Bráulio Borges, economista-chefe da LCA Consultores, diz que os níveis atuais de ociosidade indicam que a indústria está "querendo chegar ao fundo do poço", condição necessária, embora não suficiente, para dar início à reversão cíclica. Para ele, o quadro de alta ociosidade é ruim no curto prazo porque afeta fatores como a arrecadação, mas sinaliza crescimento mais fácil depois de superadas algumas restrições de demanda.
"Em 2013, se discutia o apagão da economia e hoje a redução da demanda por energia foi grande. Fica mais fácil crescer de maneira equilibrada, sem pressionar a inflação e as contas externas e em ritmo razoável, quando se parte da situação de excesso de ociosidade", afirma Borges.
Estudo da LCA indica que quanto maior a ociosidade, maior a taxa de crescimento do PIB dois a três anos à frente. Logo, seria possível falar em crescimento a partir de 3% ou 4% ao redor de 2019. "Óbvio que isso não é automático e depende de outras condições, que estão sendo construídas com o choque de confiança que deve vir com alternância de governo", diz Borges. "Com excesso de ociosidade, a economia pode crescer acima do potencial por algum tempo sem gerar desequilíbrios".
Os setores exportadores tendem a liderar a recuperação, como o de celulose, e o de automóveis, em que a exportação está melhorando aos poucos. "Há expectativa de melhora nas exportações para Argentina", diz Rezende, da 4E.
Em relatório enviado a clientes, a consultoria Macrométrica, do ex-presidente do Banco Central Francisco Lopes, ressalta que o volume exportado de automóveis subiu mais de 50% no último trimestre de 2015 sobre igual período de 2014, e mostra alta próxima a 30% no primeiro de 2016. "Sabemos que esses sinais podem não passar de ruído estatístico. Mas fica difícil escapar da impressão de que algo já se move na economia real. Para um paciente em estado comatoso, qualquer sinal vital é ótima notícia", diz Lopes, em relatório.
Megale, do Itaú, também avalia que os setores ligados às exportações vão emergir mais rapidamente, assim como os setores que competem com importações. "Especialmente os voltados à mais alta renda, cuja demanda não cai muito, como vestuário. No passado, se esperava a próxima viagem à Miami. Agora, está mais caro lá do que aqui. Há relatos de varejistas voltados à mais alta renda que sentem esse efeito-substituição."

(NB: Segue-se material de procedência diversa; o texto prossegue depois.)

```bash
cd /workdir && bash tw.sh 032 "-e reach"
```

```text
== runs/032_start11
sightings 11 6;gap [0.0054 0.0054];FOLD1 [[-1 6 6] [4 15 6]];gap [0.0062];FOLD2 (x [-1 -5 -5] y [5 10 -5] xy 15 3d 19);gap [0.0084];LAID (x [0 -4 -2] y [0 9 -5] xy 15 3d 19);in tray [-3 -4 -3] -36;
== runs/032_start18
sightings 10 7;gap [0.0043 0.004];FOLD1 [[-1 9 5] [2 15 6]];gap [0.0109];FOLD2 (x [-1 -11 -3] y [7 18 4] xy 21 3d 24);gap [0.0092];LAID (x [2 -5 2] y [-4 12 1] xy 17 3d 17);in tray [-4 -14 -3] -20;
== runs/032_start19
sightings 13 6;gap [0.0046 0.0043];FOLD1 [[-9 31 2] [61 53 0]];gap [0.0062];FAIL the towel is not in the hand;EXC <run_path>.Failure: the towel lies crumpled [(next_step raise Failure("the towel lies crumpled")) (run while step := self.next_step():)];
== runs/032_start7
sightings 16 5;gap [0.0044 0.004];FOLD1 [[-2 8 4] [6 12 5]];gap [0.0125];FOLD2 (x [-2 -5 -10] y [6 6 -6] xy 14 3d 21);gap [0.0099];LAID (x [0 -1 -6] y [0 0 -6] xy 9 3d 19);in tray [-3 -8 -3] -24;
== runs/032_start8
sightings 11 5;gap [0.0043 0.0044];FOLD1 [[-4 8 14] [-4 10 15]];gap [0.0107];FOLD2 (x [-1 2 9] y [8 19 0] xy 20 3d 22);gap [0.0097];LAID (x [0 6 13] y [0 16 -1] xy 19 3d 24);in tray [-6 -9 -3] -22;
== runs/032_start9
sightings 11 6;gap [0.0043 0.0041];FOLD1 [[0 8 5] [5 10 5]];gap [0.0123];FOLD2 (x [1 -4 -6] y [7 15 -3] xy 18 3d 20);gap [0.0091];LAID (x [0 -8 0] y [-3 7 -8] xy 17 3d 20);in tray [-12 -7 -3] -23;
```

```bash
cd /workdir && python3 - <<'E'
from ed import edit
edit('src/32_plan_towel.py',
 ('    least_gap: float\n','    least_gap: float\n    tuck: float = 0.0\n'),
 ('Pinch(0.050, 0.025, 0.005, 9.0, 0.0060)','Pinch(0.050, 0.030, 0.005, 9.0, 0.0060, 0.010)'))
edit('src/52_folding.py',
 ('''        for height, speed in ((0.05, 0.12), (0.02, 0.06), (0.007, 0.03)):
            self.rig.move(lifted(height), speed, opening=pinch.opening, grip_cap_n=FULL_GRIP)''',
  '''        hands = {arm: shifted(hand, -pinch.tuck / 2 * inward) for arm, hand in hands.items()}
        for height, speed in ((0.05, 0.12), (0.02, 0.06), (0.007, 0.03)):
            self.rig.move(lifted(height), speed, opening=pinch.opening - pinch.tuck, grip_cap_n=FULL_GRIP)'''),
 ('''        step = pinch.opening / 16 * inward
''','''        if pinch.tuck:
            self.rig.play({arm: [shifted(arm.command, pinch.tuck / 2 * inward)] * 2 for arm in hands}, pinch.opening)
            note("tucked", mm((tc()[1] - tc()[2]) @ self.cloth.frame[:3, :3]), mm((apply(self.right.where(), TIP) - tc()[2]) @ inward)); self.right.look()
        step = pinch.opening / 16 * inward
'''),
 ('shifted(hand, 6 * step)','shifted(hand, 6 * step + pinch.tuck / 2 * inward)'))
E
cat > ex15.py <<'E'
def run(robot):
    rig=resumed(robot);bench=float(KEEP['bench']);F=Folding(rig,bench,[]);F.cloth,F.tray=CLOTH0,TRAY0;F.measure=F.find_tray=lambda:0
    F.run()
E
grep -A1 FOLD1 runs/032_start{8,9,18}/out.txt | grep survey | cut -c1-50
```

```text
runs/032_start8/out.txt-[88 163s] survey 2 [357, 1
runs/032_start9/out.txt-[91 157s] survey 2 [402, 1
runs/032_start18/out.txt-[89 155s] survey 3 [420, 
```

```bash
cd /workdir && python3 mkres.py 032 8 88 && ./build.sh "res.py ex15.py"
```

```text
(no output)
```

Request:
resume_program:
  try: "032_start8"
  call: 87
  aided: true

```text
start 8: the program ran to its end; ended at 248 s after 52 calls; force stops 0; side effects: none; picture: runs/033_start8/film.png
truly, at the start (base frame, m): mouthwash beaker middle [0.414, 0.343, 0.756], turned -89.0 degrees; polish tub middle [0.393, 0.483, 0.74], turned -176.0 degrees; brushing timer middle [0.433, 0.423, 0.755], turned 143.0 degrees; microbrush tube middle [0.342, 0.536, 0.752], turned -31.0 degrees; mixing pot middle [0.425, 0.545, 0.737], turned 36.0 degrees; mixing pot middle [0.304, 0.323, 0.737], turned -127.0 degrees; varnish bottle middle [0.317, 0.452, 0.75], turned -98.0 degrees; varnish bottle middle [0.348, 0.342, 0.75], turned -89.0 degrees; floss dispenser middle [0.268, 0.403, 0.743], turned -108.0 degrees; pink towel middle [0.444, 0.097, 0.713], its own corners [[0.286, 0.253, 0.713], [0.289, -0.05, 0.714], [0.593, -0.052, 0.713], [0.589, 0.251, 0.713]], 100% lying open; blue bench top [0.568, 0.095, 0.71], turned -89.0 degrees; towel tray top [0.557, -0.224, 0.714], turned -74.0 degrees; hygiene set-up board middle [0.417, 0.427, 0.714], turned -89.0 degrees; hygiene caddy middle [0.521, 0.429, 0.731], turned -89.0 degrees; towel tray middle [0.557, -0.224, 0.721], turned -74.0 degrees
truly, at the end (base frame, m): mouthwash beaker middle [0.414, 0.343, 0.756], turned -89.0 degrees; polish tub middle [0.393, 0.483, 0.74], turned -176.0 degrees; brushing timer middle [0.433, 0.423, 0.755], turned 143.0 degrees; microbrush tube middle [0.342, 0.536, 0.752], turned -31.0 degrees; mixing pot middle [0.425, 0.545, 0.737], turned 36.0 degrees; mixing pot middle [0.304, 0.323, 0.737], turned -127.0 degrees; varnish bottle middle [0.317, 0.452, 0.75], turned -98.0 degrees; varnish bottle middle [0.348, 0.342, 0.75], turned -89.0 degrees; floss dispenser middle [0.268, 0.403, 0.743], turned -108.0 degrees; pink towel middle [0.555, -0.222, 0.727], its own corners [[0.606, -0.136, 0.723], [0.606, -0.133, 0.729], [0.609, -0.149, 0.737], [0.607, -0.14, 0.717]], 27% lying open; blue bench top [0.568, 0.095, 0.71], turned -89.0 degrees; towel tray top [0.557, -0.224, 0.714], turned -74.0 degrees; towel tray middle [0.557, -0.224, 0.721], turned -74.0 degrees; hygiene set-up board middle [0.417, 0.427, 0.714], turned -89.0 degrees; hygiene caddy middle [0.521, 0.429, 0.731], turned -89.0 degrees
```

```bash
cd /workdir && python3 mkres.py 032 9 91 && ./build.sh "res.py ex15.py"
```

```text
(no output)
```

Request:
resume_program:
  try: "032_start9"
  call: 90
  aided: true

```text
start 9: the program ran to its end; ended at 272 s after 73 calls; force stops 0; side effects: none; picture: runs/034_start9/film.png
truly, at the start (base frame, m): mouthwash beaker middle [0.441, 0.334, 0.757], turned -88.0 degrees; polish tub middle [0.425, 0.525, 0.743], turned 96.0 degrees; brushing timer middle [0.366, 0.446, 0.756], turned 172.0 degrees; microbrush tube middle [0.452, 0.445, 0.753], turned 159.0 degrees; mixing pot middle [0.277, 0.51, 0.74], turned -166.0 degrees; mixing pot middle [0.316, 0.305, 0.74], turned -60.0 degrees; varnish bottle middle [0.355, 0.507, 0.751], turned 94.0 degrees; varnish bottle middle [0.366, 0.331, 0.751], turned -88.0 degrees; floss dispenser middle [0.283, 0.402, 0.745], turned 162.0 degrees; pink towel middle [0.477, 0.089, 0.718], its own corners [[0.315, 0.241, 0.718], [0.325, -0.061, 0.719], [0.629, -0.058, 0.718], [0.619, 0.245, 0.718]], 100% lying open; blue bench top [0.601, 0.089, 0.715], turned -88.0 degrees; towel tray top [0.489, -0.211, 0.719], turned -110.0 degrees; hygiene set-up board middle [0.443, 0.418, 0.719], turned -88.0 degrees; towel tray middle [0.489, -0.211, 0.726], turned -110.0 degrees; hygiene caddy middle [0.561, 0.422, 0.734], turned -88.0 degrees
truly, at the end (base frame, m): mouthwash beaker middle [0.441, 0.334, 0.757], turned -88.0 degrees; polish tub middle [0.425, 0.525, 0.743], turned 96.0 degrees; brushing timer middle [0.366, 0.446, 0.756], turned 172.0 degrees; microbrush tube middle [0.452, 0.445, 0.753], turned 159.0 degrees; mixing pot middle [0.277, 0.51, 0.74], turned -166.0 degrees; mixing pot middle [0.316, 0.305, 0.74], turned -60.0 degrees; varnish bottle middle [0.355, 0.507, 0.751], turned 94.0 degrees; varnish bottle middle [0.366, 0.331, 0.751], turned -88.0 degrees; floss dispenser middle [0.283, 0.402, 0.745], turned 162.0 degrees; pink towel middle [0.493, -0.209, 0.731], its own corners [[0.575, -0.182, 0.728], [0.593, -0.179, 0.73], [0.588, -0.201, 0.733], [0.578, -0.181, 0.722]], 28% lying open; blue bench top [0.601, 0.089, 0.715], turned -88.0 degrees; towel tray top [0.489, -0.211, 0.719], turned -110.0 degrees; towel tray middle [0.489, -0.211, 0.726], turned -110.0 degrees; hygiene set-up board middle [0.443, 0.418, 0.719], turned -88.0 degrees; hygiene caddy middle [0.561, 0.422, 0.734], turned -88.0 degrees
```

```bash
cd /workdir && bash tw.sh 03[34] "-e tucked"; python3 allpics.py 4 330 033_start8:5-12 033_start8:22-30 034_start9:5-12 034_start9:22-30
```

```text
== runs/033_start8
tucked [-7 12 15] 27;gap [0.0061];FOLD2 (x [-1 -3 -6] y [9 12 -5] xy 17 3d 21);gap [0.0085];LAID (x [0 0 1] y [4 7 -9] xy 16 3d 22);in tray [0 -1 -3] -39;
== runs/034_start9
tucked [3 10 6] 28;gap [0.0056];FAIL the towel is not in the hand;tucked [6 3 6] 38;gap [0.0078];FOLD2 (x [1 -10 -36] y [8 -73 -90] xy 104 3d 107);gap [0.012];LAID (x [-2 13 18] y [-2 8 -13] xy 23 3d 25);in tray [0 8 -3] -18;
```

Para Rafael Fagundes, economista do Iedi, a retomada deve vir pelos setores que já amenizaram a queda e têm boa inserção internacional, como alimentos, papel e celulose, produtos de madeira e calçados, assim como vestuário e medicamentos, pela via da substituição de importações. O ritmo de crescimento da economia internacional e o câmbio, que voltou a se valorizar neste ano, poderiam jogar areia nessa engrenagem, diz.
Para Fagundes, a alta ociosidade pode ser útil para responder ao aquecimento sem pressões inflacionárias, mas, ao mesmo tempo, não puxa o investimento. "E a modernização da estrutura produtiva vem com ampliação do investimento", afirma.
Megale diz não saber se todas as empresas sobreviverão à crise, mas, quem sair, sairá mais eficiente de modo a lidar com custos elevados e baixa demanda. "A economia brasileira vai sair dessa crise muito mais eficiente do que entrou", diz. "Mas pelo menos por mais um ano estamos em recessão. Tínhamos 41 graus de febre e estamos com 39,5. Precisamos focar no ajuste, especialmente do lado fiscal, nosso problema central."